Surgeons have, for the first time, used a combination of an artificial heart and stem cells to save the life of a dying man.
Ioannis Manolopoulos was fitted with the mechanical pump because his heart was too weak to push blood around his body.
Surgeons then injected his failing heart muscle with six million of his own stem cells in the hope that they would repair the damage.

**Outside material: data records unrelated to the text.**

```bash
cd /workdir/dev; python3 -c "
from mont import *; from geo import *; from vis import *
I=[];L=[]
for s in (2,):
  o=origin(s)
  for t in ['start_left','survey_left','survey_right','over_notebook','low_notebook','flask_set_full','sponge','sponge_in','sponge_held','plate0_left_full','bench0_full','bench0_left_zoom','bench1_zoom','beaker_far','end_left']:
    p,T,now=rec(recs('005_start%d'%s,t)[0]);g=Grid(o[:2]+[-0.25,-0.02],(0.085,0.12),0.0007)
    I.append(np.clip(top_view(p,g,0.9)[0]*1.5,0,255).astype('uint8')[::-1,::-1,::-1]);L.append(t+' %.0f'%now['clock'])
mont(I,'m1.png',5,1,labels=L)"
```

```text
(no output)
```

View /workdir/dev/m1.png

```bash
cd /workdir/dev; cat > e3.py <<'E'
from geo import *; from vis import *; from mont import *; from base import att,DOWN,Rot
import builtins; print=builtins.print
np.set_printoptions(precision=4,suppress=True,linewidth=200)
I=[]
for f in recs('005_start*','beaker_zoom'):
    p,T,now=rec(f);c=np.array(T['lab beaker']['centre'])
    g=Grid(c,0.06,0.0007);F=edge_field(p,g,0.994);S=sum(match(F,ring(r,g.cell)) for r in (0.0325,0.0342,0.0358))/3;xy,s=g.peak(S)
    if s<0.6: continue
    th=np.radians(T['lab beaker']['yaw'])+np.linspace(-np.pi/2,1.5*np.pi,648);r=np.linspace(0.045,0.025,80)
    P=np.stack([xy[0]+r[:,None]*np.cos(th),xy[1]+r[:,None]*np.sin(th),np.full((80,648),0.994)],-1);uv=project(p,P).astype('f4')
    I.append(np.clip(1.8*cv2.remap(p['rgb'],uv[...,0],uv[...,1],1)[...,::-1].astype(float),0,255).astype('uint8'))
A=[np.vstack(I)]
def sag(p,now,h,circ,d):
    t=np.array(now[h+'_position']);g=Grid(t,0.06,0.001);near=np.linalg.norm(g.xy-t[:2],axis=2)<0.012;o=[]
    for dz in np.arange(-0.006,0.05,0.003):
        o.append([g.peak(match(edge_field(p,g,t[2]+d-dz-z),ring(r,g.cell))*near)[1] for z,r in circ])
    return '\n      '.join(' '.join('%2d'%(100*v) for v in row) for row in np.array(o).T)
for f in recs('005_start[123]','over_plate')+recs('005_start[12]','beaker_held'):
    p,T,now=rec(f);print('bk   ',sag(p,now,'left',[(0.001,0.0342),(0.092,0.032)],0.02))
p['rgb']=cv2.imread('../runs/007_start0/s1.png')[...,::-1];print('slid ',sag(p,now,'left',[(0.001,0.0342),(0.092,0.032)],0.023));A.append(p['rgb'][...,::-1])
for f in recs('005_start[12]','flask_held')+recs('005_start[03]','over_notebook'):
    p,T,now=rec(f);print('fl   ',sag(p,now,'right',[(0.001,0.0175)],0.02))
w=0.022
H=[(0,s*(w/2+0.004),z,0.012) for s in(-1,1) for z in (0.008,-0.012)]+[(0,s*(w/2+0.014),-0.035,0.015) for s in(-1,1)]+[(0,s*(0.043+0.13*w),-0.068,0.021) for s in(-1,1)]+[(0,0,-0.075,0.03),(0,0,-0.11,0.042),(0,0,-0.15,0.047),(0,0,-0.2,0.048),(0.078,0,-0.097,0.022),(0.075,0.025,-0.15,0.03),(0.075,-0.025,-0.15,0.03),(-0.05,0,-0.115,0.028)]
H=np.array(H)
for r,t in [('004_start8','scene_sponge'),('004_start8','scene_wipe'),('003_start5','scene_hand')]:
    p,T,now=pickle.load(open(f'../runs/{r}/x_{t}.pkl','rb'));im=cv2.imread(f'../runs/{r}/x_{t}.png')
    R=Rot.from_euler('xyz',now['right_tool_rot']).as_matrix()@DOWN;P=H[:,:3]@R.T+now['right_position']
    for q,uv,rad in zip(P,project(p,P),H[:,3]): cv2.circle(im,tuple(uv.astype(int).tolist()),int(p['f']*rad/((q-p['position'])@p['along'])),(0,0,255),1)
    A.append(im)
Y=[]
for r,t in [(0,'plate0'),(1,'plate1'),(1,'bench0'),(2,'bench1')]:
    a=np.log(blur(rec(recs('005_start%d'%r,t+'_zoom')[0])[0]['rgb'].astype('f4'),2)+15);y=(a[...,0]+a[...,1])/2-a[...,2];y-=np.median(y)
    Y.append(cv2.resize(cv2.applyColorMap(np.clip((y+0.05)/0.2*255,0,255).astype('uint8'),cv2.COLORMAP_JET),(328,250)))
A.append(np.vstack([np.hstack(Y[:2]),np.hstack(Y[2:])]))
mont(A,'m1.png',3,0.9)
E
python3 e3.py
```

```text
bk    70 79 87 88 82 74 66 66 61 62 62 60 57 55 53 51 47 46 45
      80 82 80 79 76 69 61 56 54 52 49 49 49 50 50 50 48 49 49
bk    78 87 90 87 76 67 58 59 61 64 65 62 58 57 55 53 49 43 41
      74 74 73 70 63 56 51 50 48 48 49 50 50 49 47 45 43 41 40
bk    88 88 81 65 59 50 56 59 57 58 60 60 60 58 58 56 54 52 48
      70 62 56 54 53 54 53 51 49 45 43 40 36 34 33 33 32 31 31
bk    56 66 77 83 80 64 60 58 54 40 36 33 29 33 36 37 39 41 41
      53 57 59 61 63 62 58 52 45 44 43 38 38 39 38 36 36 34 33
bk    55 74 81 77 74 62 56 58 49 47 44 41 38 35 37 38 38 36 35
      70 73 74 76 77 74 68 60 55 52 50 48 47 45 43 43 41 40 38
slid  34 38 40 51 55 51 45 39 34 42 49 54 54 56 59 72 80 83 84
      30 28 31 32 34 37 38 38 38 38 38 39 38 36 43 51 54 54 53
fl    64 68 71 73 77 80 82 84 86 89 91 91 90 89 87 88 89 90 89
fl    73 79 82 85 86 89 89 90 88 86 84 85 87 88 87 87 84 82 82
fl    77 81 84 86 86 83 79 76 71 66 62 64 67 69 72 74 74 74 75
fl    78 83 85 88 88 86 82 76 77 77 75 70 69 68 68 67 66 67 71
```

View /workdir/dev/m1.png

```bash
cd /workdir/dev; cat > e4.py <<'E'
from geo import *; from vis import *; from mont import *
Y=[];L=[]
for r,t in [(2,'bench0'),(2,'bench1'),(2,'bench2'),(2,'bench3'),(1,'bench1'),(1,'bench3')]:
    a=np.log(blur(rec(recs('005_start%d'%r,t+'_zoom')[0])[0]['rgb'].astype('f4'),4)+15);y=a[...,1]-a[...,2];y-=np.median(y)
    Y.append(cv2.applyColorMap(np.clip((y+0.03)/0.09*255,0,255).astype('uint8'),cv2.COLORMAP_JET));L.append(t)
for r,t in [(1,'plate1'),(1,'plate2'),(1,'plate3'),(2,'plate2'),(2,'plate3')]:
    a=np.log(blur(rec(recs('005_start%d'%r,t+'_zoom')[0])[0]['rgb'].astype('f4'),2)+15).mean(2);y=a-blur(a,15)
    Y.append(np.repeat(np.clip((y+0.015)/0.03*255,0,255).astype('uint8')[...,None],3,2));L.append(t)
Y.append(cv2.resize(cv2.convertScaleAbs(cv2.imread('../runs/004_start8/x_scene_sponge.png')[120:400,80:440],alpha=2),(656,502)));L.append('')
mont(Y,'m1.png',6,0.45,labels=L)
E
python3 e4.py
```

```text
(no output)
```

Speaking exclusively to Sky News, he said he owed the British and Greek surgeons his life.
He said: “If things go well, I must go to church and pray because I feel very lucky to get this device and have the chance of a normal life.”
The team was led by British surgeon Professor Stephen Westaby. He has pioneered the use of mechanical pumps in patients suffering from heart failure.
But the NHS will not pay for the treatment. Instead he relies on charity funding – or travels abroad to implant pumps in countries where governments are prepared to fund the £60,000 devices.
He said: “I am very frustrated that all the work that I have done back home in the UK has to be translated into patient care in other countries.
“We have helped to develop implantation programmes in France, Greece and Japan. It’s time we did it in the UK.”
He believes heart pumps, with or without stem cells, could save the lives of 12,000 patients with serious heart failure each year.
“The economics in the health service are the problem. So many patients could benefit that the costs would be substantial,” he said.
The Greek patient had been so dangerously ill that he had been kept in hospital for four months. He had suffered at least two heart attacks and his cardiac muscle was too weak to push enough blood around his body.
Drug treatment and other surgical devices had failed to improve his condition.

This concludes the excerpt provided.